439 F.3d 967, 2006 U.S. App. LEXIS 6164, 2006 WL 625687
CourtCourt of Appeals for the Eighth Circuit
DecidedMarch 15, 2006
Docket04-1143
StatusPublished
Cited by122 cases

This text of 439 F.3d 967 (United States v. Timothy Jerome McCall) is published on Counsel Stack Legal Research, covering Court of Appeals for the Eighth Circuit primary law. Counsel Stack provides free access to over 12 million legal documents including statutes, case law, regulations, and constitutions.

Bluebook
United States v. Timothy Jerome McCall, 439 F.3d 967, 2006 U.S. App. LEXIS 6164, 2006 WL 625687 (8th Cir. 2006).

Opinions

LOKEN, Chief Judge.

Timothy J. McCall pleaded guilty to being a felon in possession of a firearm in violation of 18 U.S.C. § 922(g)(1). The district court imposed the fifteen-year minimum prison sentence mandated by 18 U.S.C. § 924(e)(1) for a § 922(g)(1) offender who has three prior “violent felony” convictions. McCall appeals, arguing [969]*969that the district court erred in concluding that his three prior felony convictions for driving while intoxicated in Missouri were violent felonies that trigger the § 924(e) enhancement.

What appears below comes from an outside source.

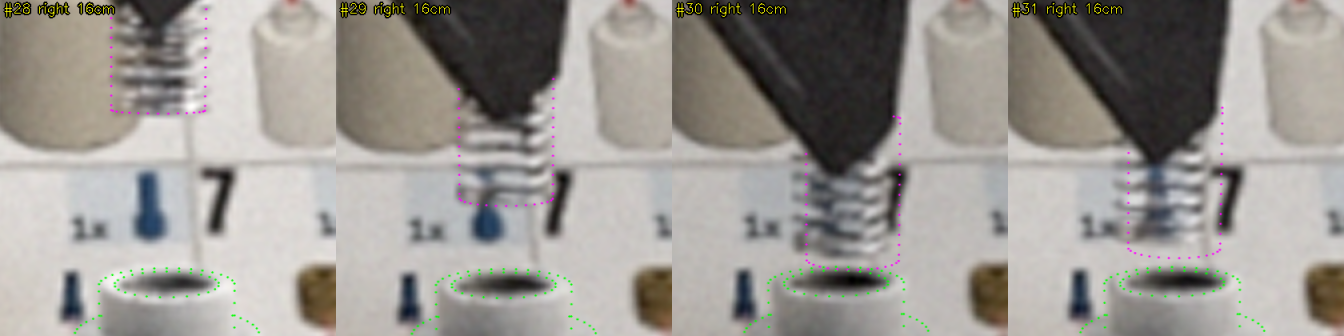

This issue requires us to construe and apply the definition of “violent felony” found in § 924(e)(2)(B)(ii):

(B) the term “violent felony” means any crime punishable by imprisonment for a term exceeding one year ... that—
(i) has as an element the use, attempted use, or threatened use of physical force against the person of another; or
(ii) is burglary, arson, or extortion, involves use of explosives, or otherwise involves conduct that presents a serious potential risk of physical injury to another .... (Emphasis added.)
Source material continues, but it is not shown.